Is this homework? It seems more sophisticated than the classical homework assignment, so I will guess not. But, sorry, just throwing lsqlin at this is a bad idea.
My gut tells me a big part of your problem MAY be that you are using too high an order polynomial. What is n here? Actually though, in context, n need not be that very large. Why not? Because you will have MASSIVE numerical problems, even for small n. That is, n is on the order of 7.3e5. Now, look at the matrix you will create for n as small as 3.
You are raising x to the 3rd power in one column of C. But the last column of C is all ones. Something you need to understand about linear algebra and double precision arithmetic, is that things go to hell when your numbers vary immensely. But worse, all values of x are almost identical. So the columns of x all look very much alike. Fairly close to being constant all down the columns.

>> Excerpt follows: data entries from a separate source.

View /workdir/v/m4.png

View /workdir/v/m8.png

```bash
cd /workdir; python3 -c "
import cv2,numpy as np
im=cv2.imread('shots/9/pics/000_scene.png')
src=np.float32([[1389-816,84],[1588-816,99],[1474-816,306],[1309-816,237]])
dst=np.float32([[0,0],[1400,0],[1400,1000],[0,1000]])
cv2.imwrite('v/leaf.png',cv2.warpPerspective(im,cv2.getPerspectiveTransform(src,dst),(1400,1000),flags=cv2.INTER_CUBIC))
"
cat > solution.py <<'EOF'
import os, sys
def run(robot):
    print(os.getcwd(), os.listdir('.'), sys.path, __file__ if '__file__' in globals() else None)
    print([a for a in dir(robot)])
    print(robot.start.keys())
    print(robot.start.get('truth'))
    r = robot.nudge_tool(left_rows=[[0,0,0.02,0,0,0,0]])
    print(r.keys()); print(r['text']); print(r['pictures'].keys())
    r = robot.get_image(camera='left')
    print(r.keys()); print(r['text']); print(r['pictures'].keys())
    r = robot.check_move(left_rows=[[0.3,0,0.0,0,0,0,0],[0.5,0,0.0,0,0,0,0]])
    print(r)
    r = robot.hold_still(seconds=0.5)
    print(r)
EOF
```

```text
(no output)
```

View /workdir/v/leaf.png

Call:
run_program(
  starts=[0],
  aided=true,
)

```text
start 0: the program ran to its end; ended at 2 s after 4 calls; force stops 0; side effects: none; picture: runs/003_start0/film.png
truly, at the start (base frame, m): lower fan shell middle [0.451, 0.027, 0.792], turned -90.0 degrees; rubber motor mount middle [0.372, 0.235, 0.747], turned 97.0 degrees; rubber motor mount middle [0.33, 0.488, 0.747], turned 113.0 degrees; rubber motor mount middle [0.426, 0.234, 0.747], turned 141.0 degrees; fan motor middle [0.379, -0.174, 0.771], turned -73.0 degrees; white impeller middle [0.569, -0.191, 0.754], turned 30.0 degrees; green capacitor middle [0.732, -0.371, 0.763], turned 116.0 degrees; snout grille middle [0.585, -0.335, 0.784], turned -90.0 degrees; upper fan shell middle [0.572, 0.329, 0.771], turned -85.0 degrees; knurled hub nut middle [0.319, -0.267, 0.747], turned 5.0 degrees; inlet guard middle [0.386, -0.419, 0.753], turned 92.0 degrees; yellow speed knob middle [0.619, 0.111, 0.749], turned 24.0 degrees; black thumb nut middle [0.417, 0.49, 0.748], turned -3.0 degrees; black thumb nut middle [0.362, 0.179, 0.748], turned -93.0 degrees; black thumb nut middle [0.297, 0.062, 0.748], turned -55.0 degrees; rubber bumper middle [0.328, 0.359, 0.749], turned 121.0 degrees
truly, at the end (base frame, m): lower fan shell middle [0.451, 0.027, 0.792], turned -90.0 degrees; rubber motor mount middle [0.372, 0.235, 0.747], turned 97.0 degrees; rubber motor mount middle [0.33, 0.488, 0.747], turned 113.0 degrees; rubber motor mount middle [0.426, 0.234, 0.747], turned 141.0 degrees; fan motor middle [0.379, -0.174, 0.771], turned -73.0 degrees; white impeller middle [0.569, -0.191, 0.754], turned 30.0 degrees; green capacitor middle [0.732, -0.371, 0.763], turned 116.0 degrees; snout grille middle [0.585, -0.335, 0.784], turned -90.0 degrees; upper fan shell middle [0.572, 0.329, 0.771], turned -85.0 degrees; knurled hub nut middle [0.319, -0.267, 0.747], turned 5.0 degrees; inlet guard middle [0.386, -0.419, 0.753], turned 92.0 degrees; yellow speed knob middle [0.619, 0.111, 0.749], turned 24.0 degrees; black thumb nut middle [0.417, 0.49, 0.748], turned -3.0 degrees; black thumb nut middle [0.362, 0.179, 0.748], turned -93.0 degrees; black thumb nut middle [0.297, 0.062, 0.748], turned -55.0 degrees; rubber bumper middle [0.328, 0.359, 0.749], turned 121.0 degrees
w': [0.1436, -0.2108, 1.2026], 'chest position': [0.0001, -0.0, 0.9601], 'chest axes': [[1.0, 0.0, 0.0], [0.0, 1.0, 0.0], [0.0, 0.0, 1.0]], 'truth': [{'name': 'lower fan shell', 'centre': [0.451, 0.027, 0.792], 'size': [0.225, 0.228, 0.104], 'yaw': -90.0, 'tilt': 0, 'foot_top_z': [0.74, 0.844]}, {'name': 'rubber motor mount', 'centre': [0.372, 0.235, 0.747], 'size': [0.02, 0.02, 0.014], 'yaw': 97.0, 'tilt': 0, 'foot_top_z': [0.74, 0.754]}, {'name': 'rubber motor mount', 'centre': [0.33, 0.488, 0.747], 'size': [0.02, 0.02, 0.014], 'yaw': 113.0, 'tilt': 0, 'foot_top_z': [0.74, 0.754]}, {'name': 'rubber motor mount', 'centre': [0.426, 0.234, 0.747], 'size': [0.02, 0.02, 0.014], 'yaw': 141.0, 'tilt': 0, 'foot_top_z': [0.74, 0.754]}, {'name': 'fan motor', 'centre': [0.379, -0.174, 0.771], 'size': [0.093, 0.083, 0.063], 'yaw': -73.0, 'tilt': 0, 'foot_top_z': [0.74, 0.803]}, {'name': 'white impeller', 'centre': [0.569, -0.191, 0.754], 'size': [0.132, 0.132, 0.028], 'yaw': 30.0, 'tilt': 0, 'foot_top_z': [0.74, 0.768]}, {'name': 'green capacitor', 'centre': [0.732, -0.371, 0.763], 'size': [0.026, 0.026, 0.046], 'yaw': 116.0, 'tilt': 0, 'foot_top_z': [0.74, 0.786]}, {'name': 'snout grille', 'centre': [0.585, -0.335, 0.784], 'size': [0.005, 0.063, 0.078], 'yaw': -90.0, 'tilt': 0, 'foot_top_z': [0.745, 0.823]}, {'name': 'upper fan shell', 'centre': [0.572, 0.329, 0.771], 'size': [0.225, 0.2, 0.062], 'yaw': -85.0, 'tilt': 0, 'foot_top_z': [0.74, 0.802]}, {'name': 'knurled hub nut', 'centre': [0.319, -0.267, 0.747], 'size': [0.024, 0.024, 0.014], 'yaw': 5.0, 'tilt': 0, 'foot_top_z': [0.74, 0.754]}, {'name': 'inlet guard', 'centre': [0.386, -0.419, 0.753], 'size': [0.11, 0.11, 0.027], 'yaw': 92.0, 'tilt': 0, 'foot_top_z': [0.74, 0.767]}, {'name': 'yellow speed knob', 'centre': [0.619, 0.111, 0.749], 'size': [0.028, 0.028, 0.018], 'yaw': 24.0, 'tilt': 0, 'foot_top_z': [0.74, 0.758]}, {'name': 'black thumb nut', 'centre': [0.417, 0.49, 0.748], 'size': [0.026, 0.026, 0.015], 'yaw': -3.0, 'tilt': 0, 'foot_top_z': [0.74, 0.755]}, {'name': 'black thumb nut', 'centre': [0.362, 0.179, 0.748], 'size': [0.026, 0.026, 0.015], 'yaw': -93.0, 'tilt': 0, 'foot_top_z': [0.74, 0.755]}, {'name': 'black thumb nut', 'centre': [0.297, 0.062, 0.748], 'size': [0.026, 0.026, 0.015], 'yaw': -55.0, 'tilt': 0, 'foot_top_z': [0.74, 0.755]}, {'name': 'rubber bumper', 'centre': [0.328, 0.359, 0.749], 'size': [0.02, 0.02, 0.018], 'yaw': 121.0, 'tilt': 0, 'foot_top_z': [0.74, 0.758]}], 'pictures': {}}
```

You have not attached your data. But try computing the rank of C. It will be a seriously large number, even for small n.
So, how can you solve this? Actually, the answer is trivial, as long as you are willing to do some transformations.
And, I see you have attached your data! ... Just a second ...
[t,y]
ans =
737088 67.2
737092 67.2
737094 68.4
737095 67.2
737100 67.2
737104 70.5
737105 68.3
737109 69.8
737111 70.4
737112 69
737113 70.5
737115 68.9
737116 68.4
737117 70.4
737119 71
737120 71
737121 71
737122 69.7
737123 70.7
737125 70.7
And, it looks like n is 1 in the A.mat file? Gosh, how easy can this be? With n==1, the problem is trivial.
For n==1, the problem is of the form
y = a*t + b
but you wish to constrain it so that y(737088)=67.2, and fit exactly that point with no error. Assuming you have a recent release of MATLAB, do this:
C = t.^[1 0];
Aeq = [t(1),1];
beq = y(1);
coef = lse(C,y,Aeq,beq)
coef =
0.0994068704175685
-73204.4113023447
plot(t,y,'ro',t,coef(1)*t + coef(2),'-b')
Yes, I used my own lse code, downloadable from the file exchange. It looks like lsqlin had some numerical problems, probably due to the poor scaling of your variables, and gave up too easily.
LSE will be less sensitive. But even so, larger values of n will cause serious hiccups. For example, suppose you tried n==3?
n = 3;
C3 = t.^[n:-1:0];
I need only look at the first two rows of C. In fact, every row is almost identical. That will play hell with any least squares fit.
C3(1:2,:)
ans =
4.00458966738665e+17 543298719744 737088 1
4.00465486358683e+17 543304616464 737092 1
And you can see that the numerical rank of C3 is only 2.
rank(C2)
ans =
2
In fact, had you even tried to fit this with a quadratic polynomial, it would fail miserably. The rank of C2 is 2, but it has 3 columns. It looks like lsqlin died even when n==1.
Now, could you have solved a similar problem, for larger n? Well, yes. In fact, the problem is solvable trivially, even without lse or lsqlin.
Suppose we wanted to find the cubic polynomial fit, but one that is forced to pass through (t(1),y(1))?
The trick is to recognize that a polynomial with no constant term passes through the origin. That helps us, because we also need to deal with those HUGE numbers on the t axis. Raising numbers like 7.3e5 to even moderately small powers will cause numerical problems.
So transform the problem. Fit this polynomial model instead:
y - y(1) = a*(t-t(1))^3 + b*(t-t(1))^2 + c*(t-t(1))
Look what happens when t==t(1)? The right hand side is zero, identically so. That means at that point, we will get y==y(1).
So, how will we do that fit?
that = t - t(1);
yhat = y - y(1);
abc = that.^(3:-1:1)\yhat
abc =
-6.42178429935585e-05
0.0031802721610219
0.0638830885069514
Note that MATLAB did not complain at all. That is because the matrix is now well behaved.
that.^(3:-1:0)
ans =
0 0 0 1
64 16 4 1
216 36 6 1
343 49 7 1
1728 144 12 1
4096 256 16 1
4913 289 17 1
9261 441 21 1
12167 529 23 1
13824 576 24 1
15625 625 25 1
19683 729 27 1
21952 784 28 1
24389 841 29 1
29791 961 31 1
32768 1024 32 1
35937 1089 33 1
39304 1156 34 1
42875 1225 35 1
50653 1369 37 1
cond(that.^(3:-1:0))
ans =
94939.1485014821
So not poorly conditioned, as things go. Plot the fit:
plot(t,y,'ro',t,polyval([abc;y(1)],t-t(1)),'-b')
So, I had to change how the model is evaluated. polyval can still do it, but with a twist, that of subtracting off t(1) from t, and by putting the constant term back into the polynomial coefficients.